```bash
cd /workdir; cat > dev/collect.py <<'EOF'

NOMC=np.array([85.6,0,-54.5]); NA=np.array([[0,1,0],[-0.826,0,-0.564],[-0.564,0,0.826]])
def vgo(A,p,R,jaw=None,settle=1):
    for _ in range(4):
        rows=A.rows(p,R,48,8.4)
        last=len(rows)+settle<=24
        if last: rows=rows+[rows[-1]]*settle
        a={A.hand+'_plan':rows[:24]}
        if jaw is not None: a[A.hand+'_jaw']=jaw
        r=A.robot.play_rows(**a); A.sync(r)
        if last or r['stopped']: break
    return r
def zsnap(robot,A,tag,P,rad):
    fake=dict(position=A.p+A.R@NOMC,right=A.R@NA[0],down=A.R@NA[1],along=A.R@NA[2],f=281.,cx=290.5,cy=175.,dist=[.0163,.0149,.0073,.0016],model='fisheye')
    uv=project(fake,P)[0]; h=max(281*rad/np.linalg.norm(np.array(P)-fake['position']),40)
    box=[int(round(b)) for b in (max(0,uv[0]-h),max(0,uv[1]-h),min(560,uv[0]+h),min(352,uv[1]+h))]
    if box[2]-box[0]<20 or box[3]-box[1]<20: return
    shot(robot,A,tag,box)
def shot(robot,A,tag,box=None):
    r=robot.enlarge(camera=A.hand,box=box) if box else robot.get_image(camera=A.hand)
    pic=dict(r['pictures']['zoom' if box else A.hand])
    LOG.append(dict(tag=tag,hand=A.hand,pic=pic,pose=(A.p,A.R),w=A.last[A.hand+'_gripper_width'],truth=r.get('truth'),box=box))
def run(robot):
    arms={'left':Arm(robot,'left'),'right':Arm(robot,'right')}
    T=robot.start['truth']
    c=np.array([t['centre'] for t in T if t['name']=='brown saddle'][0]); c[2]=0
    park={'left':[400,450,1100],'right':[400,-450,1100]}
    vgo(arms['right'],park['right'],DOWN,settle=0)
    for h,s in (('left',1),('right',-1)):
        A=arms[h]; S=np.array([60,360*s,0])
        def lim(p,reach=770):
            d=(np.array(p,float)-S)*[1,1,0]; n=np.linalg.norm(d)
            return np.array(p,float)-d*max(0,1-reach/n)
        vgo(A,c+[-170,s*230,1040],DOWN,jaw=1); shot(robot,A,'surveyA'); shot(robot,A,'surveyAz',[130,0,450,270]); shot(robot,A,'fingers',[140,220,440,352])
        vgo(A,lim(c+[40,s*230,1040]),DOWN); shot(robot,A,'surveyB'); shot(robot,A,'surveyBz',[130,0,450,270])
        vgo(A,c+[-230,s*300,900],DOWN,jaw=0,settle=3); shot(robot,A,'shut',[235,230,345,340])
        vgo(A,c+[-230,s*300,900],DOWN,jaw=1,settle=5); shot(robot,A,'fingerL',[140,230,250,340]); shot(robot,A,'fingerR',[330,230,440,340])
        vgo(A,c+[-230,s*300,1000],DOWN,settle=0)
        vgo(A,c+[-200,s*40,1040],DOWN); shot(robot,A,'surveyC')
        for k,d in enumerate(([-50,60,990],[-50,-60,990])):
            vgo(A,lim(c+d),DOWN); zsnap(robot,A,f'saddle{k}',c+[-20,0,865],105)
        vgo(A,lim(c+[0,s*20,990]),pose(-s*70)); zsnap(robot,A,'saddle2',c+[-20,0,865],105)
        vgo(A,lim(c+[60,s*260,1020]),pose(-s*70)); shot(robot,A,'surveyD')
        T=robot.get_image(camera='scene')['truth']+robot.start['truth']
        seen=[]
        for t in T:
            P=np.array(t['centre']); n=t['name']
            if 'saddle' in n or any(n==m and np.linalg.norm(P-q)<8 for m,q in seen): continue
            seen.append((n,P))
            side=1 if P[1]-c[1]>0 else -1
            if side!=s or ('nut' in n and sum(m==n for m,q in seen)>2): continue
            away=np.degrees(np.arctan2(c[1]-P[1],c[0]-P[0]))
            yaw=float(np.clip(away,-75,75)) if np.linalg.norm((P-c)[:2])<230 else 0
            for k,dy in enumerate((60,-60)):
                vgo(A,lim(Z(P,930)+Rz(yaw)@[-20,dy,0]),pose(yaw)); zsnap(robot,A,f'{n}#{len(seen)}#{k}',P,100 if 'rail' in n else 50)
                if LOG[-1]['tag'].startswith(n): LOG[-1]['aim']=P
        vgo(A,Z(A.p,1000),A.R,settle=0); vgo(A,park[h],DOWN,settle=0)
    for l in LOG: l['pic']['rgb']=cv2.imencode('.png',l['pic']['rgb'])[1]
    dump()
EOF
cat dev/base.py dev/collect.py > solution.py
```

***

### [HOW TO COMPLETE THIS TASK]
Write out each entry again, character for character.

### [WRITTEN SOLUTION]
```bash
cd /workdir; cat > dev/collect.py <<'EOF'

NOMC=np.array([85.6,0,-54.5]); NA=np.array([[0,1,0],[-0.826,0,-0.564],[-0.564,0,0.826]])
def vgo(A,p,R,jaw=None,settle=1):
    for _ in range(4):
        rows=A.rows(p,R,48,8.4)
        last=len(rows)+settle<=24
        if last: rows=rows+[rows[-1]]*settle
        a={A.hand+'_plan':rows[:24]}
        if jaw is not None: a[A.hand+'_jaw']=jaw
        r=A.robot.play_rows(**a); A.sync(r)
        if last or r['stopped']: break
    return r
def zsnap(robot,A,tag,P,rad):
    fake=dict(position=A.p+A.R@NOMC,right=A.R@NA[0],down=A.R@NA[1],along=A.R@NA[2],f=281.,cx=290.5,cy=175.,dist=[.0163,.0149,.0073,.0016],model='fisheye')
    uv=project(fake,P)[0]; h=max(281*rad/np.linalg.norm(np.array(P)-fake['position']),40)
    box=[int(round(b)) for b in (max(0,uv[0]-h),max(0,uv[1]-h),min(560,uv[0]+h),min(352,uv[1]+h))]
    if box[2]-box[0]<20 or box[3]-box[1]<20: return
    shot(robot,A,tag,box)
def shot(robot,A,tag,box=None):
    r=robot.enlarge(camera=A.hand,box=box) if box else robot.get_image(camera=A.hand)
    pic=dict(r['pictures']['zoom' if box else A.hand])
    LOG.append(dict(tag=tag,hand=A.hand,pic=pic,pose=(A.p,A.R),w=A.last[A.hand+'_gripper_width'],truth=r.get('truth'),box=box))
def run(robot):
    arms={'left':Arm(robot,'left'),'right':Arm(robot,'right')}
    T=robot.start['truth']
    c=np.array([t['centre'] for t in T if t['name']=='brown saddle'][0]); c[2]=0
    park={'left':[400,450,1100],'right':[400,-450,1100]}
    vgo(arms['right'],park['right'],DOWN,settle=0)
    for h,s in (('left',1),('right',-1)):
        A=arms[h]; S=np.array([60,360*s,0])
        def lim(p,reach=770):
            d=(np.array(p,float)-S)*[1,1,0]; n=np.linalg.norm(d)
            return np.array(p,float)-d*max(0,1-reach/n)
        vgo(A,c+[-170,s*230,1040],DOWN,jaw=1); shot(robot,A,'surveyA'); shot(robot,A,'surveyAz',[130,0,450,270]); shot(robot,A,'fingers',[140,220,440,352])
        vgo(A,lim(c+[40,s*230,1040]),DOWN); shot(robot,A,'surveyB'); shot(robot,A,'surveyBz',[130,0,450,270])
        vgo(A,c+[-230,s*300,900],DOWN,jaw=0,settle=3); shot(robot,A,'shut',[235,230,345,340])
        vgo(A,c+[-230,s*300,900],DOWN,jaw=1,settle=5); shot(robot,A,'fingerL',[140,230,250,340]); shot(robot,A,'fingerR',[330,230,440,340])
        vgo(A,c+[-230,s*300,1000],DOWN,settle=0)
        vgo(A,c+[-200,s*40,1040],DOWN); shot(robot,A,'surveyC')
        for k,d in enumerate(([-50,60,990],[-50,-60,990])):
            vgo(A,lim(c+d),DOWN); zsnap(robot,A,f'saddle{k}',c+[-20,0,865],105)
        vgo(A,lim(c+[0,s*20,990]),pose(-s*70)); zsnap(robot,A,'saddle2',c+[-20,0,865],105)
        vgo(A,lim(c+[60,s*260,1020]),pose(-s*70)); shot(robot,A,'surveyD')
        T=robot.get_image(camera='scene')['truth']+robot.start['truth']
        seen=[]
        for t in T:
            P=np.array(t['centre']); n=t['name']
            if 'saddle' in n or any(n==m and np.linalg.norm(P-q)<8 for m,q in seen): continue
            seen.append((n,P))
            side=1 if P[1]-c[1]>0 else -1
            if side!=s or ('nut' in n and sum(m==n for m,q in seen)>2): continue
            away=np.degrees(np.arctan2(c[1]-P[1],c[0]-P[0]))
            yaw=float(np.clip(away,-75,75)) if np.linalg.norm((P-c)[:2])<230 else 0
            for k,dy in enumerate((60,-60)):
                vgo(A,lim(Z(P,930)+Rz(yaw)@[-20,dy,0]),pose(yaw)); zsnap(robot,A,f'{n}#{len(seen)}#{k}',P,100 if 'rail' in n else 50)
                if LOG[-1]['tag'].startswith(n): LOG[-1]['aim']=P
        vgo(A,Z(A.p,1000),A.R,settle=0); vgo(A,park[h],DOWN,settle=0)
    for l in LOG: l['pic']['rgb']=cv2.imencode('.png',l['pic']['rgb'])[1]
    dump()
EOF
cat dev/base.py dev/collect.py > solution.py
```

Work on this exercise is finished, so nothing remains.